Tracks generate music based on Steps which indicate their intended play length in terms of ticks (using .duration as persistent length indicator, and a .end that is set to a future tick value anytime a step gets played), with the playback code adding a correction to the number of ticks to play a step for, to make sure that if more ticks pass than expected (due to compound rounding errors for instance) the next step is played however-many-ticks-necessary less, to keep things in sync.

class Track {
  ...

  tick(tickCount) {
    if (this.step.end <= tickCount) {
      this.playProgramStep(tickCount);
    }
  }

  playProgramStep(tickCount) {
    // Ticks are guaranteed monotonically increasing,
    // but not guaranteed to be sequential, so if we
    // find a gap of N ticks, we need to correct the
    // play length of the next step by that many ticks:
    let correction = this.stopPreviousStep(tickCount);
    let step = this.setNextStep();
    if (step) {
      step.end = tickCount + step.duration - correction;
      this.playStep(step);
    }
  }

  stopPreviousStep(tickCount) {
    this.step.stop();
    return (tickCount - this.step.end);
  }

  ...
}

This works reasonably well, but there is still some drift left in the resulting track speed, particularly noticable when running a separate metronome (in my case, a drum pattern VSTi, which is told which pattern to play at which BPM, and is then left to do its own thing).

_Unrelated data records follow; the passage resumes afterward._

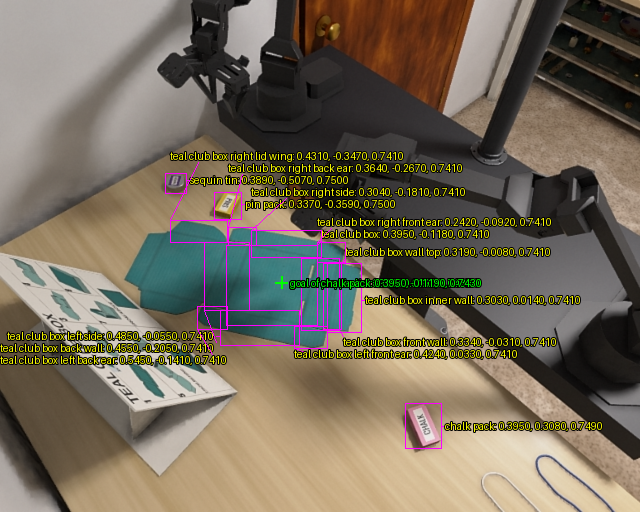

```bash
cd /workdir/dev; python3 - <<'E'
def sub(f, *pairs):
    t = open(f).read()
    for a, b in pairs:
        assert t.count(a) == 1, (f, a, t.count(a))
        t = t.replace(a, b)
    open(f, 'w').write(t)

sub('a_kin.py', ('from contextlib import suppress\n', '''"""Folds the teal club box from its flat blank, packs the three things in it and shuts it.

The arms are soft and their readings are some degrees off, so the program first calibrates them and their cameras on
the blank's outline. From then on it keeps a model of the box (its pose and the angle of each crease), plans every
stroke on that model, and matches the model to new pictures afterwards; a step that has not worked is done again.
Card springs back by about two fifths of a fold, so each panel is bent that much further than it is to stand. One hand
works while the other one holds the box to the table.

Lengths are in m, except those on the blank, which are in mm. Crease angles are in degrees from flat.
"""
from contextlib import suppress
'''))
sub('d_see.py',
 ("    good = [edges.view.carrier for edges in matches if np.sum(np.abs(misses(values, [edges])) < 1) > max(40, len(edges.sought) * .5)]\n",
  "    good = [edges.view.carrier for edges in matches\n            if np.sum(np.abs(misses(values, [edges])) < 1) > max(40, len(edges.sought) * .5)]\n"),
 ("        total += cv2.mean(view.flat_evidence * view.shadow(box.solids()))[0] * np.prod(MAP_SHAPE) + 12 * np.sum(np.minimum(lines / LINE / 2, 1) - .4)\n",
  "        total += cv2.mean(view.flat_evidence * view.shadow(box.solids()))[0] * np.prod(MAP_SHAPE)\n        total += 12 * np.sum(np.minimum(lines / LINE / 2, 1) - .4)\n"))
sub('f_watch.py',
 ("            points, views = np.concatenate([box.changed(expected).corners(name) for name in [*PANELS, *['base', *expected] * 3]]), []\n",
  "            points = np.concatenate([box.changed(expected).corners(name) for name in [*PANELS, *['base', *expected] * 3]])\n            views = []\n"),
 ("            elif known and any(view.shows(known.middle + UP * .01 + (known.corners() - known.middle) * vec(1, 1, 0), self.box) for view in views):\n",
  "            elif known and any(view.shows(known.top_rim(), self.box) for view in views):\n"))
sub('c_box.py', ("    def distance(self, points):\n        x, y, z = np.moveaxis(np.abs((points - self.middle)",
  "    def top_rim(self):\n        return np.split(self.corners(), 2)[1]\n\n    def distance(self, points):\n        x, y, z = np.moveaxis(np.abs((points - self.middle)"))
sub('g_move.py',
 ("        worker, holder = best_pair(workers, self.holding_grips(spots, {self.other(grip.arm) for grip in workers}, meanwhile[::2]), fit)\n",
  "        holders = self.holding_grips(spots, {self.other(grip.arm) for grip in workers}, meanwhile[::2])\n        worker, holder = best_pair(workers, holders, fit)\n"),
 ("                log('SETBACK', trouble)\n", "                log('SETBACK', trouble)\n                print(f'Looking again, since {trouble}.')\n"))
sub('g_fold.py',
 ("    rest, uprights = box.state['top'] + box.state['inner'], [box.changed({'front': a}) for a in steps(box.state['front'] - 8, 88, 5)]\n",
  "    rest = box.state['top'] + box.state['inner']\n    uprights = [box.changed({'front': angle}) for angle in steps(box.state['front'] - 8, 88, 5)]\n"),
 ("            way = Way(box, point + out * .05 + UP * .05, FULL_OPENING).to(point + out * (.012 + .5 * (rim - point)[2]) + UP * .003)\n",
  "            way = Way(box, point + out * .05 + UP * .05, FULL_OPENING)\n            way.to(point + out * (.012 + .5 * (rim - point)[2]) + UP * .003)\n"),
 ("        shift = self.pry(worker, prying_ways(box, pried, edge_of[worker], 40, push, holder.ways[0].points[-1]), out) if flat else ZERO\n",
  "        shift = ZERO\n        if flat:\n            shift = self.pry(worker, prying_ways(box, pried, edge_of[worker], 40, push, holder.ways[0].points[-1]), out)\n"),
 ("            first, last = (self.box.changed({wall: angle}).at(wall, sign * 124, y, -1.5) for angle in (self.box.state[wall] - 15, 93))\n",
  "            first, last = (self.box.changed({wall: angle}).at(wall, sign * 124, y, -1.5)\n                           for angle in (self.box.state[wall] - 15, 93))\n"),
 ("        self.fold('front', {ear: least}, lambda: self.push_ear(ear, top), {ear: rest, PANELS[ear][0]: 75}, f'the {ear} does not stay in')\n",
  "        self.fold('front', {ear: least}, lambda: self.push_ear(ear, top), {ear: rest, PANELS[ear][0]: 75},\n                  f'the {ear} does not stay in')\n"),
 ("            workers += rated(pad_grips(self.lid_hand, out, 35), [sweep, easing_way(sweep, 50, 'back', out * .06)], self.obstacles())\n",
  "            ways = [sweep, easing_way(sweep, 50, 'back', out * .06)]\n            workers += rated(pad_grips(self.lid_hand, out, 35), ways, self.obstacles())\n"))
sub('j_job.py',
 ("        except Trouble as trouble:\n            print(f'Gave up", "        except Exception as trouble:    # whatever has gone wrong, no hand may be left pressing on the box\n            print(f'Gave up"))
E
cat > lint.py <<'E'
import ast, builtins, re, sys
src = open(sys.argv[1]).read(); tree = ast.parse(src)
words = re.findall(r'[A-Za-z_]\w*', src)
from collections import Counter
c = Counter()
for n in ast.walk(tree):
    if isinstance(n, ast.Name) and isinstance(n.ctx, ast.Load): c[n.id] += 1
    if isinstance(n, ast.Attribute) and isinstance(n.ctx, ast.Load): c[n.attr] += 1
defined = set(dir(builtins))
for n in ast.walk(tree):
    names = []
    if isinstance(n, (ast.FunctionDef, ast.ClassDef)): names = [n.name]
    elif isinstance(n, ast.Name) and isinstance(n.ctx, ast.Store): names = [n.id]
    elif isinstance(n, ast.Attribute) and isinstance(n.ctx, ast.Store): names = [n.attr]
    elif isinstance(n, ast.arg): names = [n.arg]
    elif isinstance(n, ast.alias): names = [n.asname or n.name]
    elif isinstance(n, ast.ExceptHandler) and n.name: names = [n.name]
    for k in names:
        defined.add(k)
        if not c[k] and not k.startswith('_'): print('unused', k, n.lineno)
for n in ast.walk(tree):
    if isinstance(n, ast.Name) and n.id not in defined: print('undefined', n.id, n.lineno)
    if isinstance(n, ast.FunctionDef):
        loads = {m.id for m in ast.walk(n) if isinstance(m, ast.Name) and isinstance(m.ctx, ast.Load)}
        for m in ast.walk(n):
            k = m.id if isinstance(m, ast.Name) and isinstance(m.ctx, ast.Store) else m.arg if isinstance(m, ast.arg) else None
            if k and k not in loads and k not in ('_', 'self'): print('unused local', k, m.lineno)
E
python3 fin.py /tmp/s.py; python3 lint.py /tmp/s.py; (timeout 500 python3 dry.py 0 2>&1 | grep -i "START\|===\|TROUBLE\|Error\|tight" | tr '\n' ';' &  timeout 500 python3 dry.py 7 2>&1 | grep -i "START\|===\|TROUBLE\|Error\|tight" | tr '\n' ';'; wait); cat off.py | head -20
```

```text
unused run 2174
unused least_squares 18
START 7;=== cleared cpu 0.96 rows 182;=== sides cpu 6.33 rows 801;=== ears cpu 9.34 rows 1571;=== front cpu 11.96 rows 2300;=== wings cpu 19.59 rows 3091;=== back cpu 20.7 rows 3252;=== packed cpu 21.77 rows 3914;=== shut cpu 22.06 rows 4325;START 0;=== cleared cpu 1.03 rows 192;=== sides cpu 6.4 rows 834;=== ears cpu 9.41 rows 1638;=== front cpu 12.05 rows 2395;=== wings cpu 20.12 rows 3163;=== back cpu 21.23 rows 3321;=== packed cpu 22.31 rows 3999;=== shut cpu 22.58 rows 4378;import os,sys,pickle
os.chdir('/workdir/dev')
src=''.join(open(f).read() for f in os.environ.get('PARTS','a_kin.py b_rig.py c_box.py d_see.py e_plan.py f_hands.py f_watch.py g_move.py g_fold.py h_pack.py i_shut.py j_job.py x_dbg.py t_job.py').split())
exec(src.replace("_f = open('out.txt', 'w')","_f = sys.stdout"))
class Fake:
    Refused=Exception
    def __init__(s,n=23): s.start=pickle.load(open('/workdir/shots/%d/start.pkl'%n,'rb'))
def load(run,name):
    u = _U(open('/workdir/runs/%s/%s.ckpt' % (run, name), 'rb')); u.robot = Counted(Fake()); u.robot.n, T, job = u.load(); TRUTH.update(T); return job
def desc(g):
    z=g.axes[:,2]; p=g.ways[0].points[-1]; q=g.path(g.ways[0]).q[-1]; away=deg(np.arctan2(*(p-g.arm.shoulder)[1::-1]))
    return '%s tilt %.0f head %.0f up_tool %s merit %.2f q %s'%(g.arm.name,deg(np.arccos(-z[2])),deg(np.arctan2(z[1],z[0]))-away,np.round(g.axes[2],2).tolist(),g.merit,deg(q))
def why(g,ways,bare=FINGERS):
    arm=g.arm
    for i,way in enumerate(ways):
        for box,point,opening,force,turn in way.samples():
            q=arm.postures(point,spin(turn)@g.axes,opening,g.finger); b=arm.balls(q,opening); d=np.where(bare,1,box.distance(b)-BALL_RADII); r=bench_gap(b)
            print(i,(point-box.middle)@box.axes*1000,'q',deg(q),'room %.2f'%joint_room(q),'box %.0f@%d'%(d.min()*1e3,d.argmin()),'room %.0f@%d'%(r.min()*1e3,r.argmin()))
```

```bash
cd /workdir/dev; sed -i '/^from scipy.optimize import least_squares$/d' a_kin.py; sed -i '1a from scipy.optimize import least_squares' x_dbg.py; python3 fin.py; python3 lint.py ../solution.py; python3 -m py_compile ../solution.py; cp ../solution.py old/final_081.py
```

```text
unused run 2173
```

While initially things sound just fine, after about a minute there is a slight but noticable desync between the BPM played by the metronome and the BPM that the generator is running at, and I'm not sure where that desync might still be coming from.

I would have expected the subtlest of desync at the tick level (which for 120 BPM is less than 16ms), which is well below noticable, but there seems to be a compound desync left in the code and I'm not sure where it would be. The ticks are generated off of the system clock, so I wouldn't expect a desync to kick in until JS runs into unstable-integer values for Date.now(), which we're not about to run into for another 285 or so millenia

What might still be causing desync?


Solution

  • Turns out that the computation of this.v128 can still lead to values that introduce drift. For example, 120 BPM yields a 15.625ms per tick, which is fairly reliable, but 118 BPM yields 15.889830508474576271186440677966[...]ms per tick, any rounding of which (to any number of significant digits) will end up yielding an increasingly incorrect tickCount calculation.

    The solution here is to keep all values involved in tick calculation integers, by replacing the this.v128 value with a this.tickFactor = BPM * 32; and then changing the tick() function to calculate tickCount as:

    tick() {
      if (!this.playing) return;
    
      // Compute the number of ticks that fit in the
      // amount of time passed since we started
      let diff = Date.now() - this.start;
    
      // first form a large integer, which JS can cope with just fine,
      // and only use division as the final operation.
      let tickCount = this.tickCount = ((diff*this.tickFactor)/60000)|0;
    
      // Inform each track that there is a tick update,
      // and then schedule the next tick.